Em seus primeiros anos o selo inglês 4AD meio que se tornou um lar para um punhado de bandas que faziam uma sonoridade com alguns pontos de intersecção, geralmente canções de tons obscuros, densos, mais apropriadas para ambientes mais escuros. Lá estavam o Bauhaus, The Birthday Party (primeira banda de Nick Cave), Clan of Xymox, Cocteau Twins, Dead Can Dance e nomes menos comentados como Modern English, X-Mal Deutschland, Dif Juz, Colourbox, Wolfgang Press, e o projeto que reunia todos, o This Mortal Coil.

Tivessem surgido trinta e cinco anos antes, talvez os italianos de Pesaro do grupo Be Forest conseguissem uma chance de se abrigar nesse grande “guarda chuvas” de Ivo Watts-Russell e Peter Kent, já que sua sonoridade condensa quase todos os elementos presentas na proposta das bandas do selo do duo.

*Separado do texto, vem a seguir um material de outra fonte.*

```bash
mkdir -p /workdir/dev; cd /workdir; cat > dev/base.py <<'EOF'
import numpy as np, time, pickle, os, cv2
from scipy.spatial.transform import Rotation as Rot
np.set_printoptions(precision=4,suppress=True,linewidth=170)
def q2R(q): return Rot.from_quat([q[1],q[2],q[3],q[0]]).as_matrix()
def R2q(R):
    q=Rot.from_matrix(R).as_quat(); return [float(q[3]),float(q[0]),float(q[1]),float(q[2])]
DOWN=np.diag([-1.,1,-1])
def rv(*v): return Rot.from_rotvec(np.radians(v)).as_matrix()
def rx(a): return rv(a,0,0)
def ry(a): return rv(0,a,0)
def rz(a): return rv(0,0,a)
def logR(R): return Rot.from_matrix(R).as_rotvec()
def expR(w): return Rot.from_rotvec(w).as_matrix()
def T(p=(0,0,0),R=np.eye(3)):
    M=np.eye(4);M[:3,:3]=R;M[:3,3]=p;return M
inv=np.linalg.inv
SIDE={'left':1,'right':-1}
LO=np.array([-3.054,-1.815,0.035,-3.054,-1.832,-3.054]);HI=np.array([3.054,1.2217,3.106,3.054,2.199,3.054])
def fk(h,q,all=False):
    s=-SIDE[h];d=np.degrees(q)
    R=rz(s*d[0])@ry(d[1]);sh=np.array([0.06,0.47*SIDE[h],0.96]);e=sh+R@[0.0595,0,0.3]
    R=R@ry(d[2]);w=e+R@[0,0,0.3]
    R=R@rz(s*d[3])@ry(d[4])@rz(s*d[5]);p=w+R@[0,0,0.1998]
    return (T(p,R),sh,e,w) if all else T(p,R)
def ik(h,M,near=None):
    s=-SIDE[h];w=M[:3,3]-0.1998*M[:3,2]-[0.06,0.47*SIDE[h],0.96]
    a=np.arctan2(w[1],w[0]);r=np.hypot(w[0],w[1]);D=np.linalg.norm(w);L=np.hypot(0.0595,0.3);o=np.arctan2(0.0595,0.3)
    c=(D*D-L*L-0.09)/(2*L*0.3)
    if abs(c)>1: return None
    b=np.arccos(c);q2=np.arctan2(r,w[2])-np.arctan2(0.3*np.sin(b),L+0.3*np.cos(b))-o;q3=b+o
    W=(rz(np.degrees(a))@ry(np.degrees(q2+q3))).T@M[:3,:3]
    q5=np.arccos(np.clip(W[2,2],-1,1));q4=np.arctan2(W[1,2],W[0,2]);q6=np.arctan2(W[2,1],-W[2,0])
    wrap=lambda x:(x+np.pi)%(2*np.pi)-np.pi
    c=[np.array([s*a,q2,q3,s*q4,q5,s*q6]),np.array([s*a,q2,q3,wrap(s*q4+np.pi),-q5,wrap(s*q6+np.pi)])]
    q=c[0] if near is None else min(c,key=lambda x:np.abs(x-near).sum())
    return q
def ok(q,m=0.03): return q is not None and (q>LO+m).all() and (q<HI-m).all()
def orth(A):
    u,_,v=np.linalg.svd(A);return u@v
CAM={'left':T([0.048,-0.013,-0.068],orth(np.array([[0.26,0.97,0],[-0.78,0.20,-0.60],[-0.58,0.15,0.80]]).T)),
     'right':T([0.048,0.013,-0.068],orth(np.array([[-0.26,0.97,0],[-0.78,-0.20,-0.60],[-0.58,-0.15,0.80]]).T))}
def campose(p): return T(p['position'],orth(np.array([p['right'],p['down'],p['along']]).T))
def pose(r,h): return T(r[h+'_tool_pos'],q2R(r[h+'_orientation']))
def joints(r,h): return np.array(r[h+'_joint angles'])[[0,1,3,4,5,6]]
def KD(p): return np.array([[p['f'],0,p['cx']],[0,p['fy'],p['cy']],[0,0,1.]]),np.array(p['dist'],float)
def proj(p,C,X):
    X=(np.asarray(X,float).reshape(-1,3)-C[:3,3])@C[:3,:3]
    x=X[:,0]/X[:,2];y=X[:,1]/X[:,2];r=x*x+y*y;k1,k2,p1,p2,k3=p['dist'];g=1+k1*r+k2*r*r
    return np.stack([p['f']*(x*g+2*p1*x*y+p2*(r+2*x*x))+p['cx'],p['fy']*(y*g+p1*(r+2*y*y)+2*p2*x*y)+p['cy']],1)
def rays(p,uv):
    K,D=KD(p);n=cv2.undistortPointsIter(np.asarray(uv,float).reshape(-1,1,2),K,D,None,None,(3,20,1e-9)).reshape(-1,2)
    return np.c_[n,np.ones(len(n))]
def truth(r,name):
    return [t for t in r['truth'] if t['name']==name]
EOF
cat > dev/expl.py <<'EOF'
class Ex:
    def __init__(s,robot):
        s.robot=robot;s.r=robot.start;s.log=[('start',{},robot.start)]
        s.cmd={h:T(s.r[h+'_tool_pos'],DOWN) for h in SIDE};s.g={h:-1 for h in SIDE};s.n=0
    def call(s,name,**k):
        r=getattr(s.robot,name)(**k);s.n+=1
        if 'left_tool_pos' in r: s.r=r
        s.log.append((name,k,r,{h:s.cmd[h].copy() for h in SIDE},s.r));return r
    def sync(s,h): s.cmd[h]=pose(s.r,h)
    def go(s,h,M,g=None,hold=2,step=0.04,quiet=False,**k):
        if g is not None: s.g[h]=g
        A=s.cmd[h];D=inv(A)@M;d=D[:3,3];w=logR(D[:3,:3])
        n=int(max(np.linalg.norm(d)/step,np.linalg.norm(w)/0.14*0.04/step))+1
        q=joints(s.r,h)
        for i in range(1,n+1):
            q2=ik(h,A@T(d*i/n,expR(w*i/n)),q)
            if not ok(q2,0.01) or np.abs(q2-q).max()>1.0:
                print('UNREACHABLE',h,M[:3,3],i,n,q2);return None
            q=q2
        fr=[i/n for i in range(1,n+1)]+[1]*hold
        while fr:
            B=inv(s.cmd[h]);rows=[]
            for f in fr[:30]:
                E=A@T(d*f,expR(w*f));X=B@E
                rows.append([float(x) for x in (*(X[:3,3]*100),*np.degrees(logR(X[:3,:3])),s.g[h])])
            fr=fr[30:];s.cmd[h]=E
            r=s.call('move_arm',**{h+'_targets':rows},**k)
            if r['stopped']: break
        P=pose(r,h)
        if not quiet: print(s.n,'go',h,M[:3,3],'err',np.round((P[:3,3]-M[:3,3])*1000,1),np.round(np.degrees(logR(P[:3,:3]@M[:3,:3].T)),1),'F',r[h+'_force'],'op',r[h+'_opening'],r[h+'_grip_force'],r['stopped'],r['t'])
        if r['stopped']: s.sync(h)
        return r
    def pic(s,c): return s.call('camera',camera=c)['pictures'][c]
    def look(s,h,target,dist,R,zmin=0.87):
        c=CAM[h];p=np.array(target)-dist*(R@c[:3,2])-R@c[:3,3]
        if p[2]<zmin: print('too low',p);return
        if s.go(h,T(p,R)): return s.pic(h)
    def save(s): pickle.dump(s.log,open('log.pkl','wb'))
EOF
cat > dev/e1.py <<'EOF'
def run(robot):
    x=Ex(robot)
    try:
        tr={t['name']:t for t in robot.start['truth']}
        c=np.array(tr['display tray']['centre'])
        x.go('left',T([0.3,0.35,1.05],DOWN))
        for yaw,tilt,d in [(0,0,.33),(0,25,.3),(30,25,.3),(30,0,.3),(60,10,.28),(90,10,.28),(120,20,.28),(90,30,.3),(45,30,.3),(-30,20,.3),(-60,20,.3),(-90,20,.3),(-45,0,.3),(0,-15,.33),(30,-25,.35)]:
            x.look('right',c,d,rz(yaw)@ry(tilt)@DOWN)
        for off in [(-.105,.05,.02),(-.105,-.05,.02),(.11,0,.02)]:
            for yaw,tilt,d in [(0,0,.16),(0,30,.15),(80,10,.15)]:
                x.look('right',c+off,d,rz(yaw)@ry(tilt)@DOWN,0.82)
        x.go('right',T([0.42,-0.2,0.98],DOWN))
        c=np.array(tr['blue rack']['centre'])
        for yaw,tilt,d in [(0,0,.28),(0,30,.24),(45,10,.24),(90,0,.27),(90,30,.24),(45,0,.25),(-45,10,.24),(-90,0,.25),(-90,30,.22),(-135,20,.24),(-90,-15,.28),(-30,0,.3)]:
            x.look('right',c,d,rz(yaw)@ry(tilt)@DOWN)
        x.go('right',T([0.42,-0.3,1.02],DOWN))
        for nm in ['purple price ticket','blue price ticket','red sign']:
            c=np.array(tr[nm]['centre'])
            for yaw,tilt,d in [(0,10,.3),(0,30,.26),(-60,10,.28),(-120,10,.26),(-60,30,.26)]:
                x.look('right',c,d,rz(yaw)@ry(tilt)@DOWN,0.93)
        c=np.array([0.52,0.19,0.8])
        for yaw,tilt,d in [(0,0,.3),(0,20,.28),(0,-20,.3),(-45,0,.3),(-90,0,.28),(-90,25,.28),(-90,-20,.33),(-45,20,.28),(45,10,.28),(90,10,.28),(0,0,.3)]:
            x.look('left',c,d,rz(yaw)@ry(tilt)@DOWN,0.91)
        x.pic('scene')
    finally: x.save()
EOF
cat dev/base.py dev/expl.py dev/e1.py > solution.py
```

Ambos estão na ativa, a 4AD expandiu seu cast por musicalidades diversas, The National, Beirut, Deerhunter são alguns nomes do selo; Be Forest, por seu lado, segue preso em sua máquina temporal com o ponteiro parado ali entre 84/85.

“Knocturne”, terceiro álbum do grupo, manda uma mensagem direta ao cérebro de fãs tanto dos australianos do Dead Can Dance quanto dos escoceses do Cocteau Twins.

A sonoridade aqui é algo que a banda já havia apresentado em seus dois álbuns anteriores, “Cold” (2011) e “Earthbeat” (2014), sugerindo então variações sobre o mesmo tema ou, sendo mais claro, variações dentro do próprio estilo.

Se o álbum anterior deixava uma porta entreaberta para algo com mais personalidade, com aproximação com sons mais contemporâneos, o trio preferiu não adentrá-la. Isso faz com que “Knocturne” acenda uma chama de brilhos e calores antagônicos que não se desvanece na audição. Esse antagonismo nos aprisiona e, às vezes, incomoda ao longo dos cerca de trinta minutos e nove canções, padrão seguido pela banda desde seu primeiro álbum.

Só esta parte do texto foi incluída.